Rir é o melhor remédio
Mariana Cabral – provavelmente não a conhece assim, mas por Bumba na Fofinha – tem um novo espetáculo, Sombra, e sentou-se com o jornalista Tiago Neto no Centro Cultural de Belém, em Lisboa, para falar sobre a vida pós e pré-maternidade, o percurso e as dores de discutir o seu próprio trabalho. Mudou-se a disposição da esplanada para as fotos – à revelia, é certo, ainda que tudo tenha voltado ao lugar – e aguardou-se a passagem de vários comboios da Linha de Cascais. Não contabilizadas estão as constantes gargalhadas do entrevistador ao longo de toda a conversa. Nem sempre custa ser jornalista.
Caminhar, sem chocar
A caminhada com Soraia Tavares decorreu no pico do calor de uma quarta-feira (dia 21), às 15h30, no parque do Jamor (Oeiras). A atriz faz mesmo caminhadas, não foi só para acompanhar a SÁBADO, e é aí que se inspira para escrever letras de músicas e decorar guiões para peças. Já lhe aconteceu chocar contra postes e árvores, mas na caminhada com a SÁBADO quem chocou foi a jornalista, com outro caminhante. Felizmente, ninguém se magoou.
Aproveitar os alimentos
Prefira produtos da época e não descarte os congelados.
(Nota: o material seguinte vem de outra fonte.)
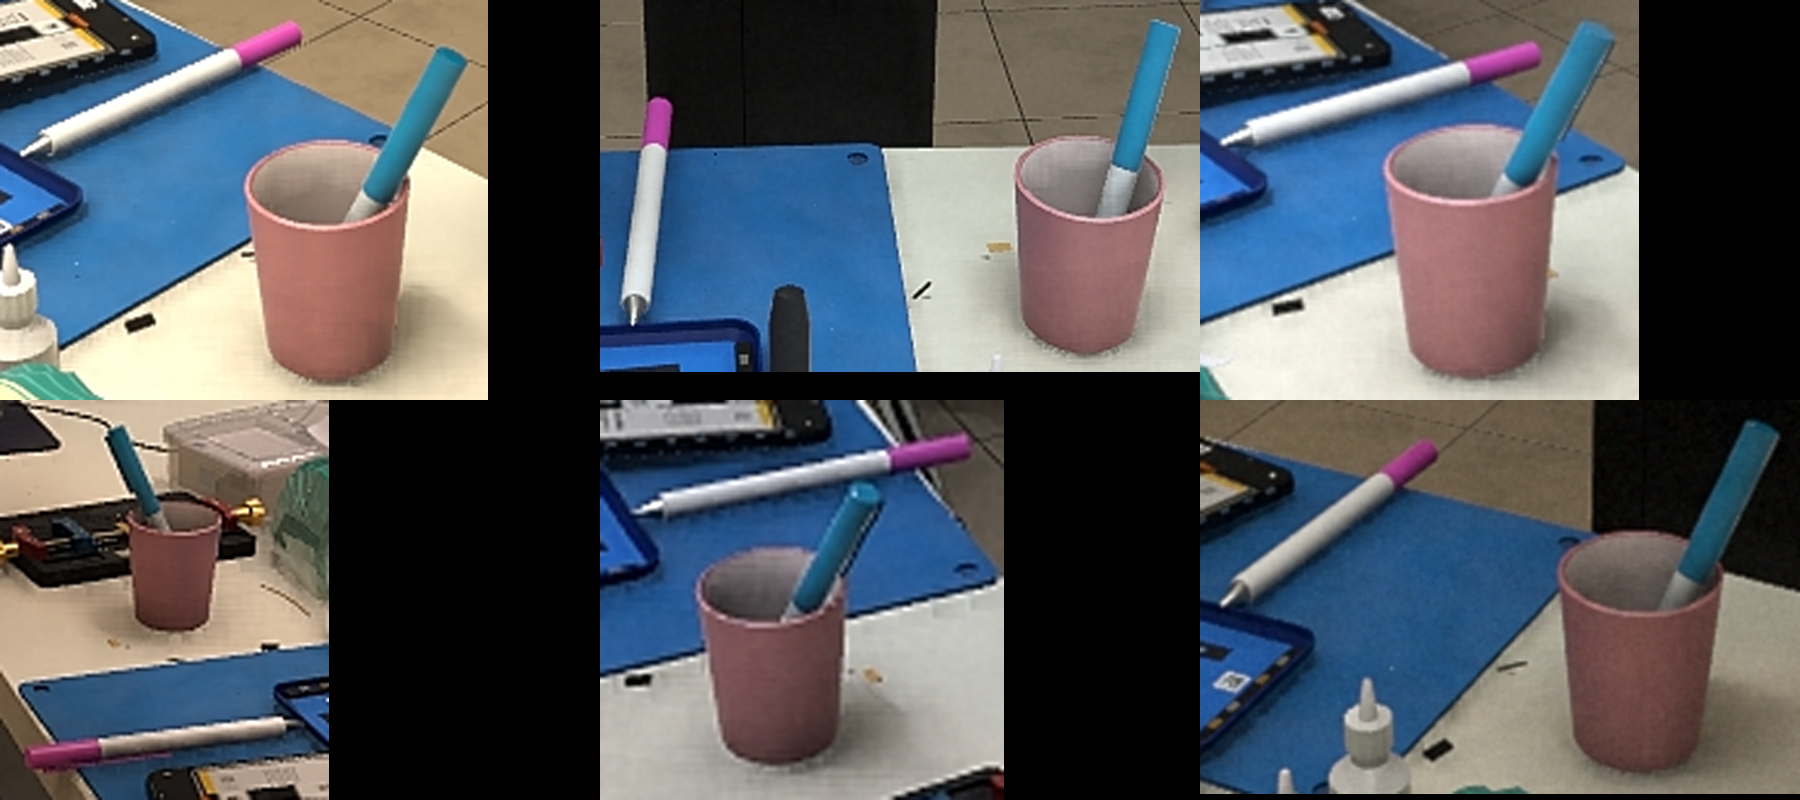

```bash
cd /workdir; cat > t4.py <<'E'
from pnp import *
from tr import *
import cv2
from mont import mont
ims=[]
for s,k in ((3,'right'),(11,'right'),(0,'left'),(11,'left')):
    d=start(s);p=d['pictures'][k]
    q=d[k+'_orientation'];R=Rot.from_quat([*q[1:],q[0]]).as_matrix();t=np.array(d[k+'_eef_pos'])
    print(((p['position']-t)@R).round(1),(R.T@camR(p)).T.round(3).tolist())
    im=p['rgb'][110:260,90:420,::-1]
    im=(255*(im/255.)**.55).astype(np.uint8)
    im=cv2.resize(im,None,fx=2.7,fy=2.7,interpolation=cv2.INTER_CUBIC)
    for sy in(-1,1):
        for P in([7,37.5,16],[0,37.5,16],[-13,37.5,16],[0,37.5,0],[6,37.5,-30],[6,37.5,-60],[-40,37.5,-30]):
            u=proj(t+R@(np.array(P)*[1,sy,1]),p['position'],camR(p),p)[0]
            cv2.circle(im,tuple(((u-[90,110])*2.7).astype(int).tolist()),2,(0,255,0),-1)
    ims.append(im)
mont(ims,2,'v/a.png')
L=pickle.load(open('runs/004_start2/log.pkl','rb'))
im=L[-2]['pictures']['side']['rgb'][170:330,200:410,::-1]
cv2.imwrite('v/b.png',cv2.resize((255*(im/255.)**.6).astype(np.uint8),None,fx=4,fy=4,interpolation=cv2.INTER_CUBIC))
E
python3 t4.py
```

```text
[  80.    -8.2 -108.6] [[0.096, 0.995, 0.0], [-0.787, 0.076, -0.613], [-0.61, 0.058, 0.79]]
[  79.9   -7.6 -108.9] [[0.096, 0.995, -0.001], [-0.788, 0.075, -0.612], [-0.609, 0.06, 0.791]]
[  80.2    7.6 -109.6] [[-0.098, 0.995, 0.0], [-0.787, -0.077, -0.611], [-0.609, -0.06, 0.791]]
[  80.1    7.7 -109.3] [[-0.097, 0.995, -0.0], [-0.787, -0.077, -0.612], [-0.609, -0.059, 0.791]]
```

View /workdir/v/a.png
Saiba o que escolher quando vai às compras. E ainda: bullying na cozinha; realeza em Lisboa; e o que estão a fazer os ex-candidatos presidenciais?
O adeus a Lobo Antunes
A fotografia enviada pela ex-mulher “para lembrar o António mais novo e sem barriga”, o terapeuta-robot que diz “pensar” em nós, e o telefonema da SÁBADO que um turista preso no Dubai pensou conseguir trazê-lo de volta a casa
Tratar as doenças crónicas
Em breve haverá novos medicamentos para doenças hepáticas, cardiovasculares e renais. E ainda: a escola que funciona no hospital D. Estefânia; entrevista com o ex-futebolista Kenedy
O perigo das burlas online
Como sobreviver às fraudes digitais (os esquemas são cada vez mais engenhosos). E ainda: miúdo vítima de bullying ficou sem as pontas dos dedos; três dias ao telefone com a fadista Sara Correia.
Combater a ansiedade
Afeta um terço dos portugueses e milhões em todo o mundo, agravando-se em situações de calamidade. E ainda: as teorias da conspiração; o percalço que (não) afetou a reportagem sobre a reconstrução de casas destruídas pelos temporais
Edições do Dia
Boas leituras!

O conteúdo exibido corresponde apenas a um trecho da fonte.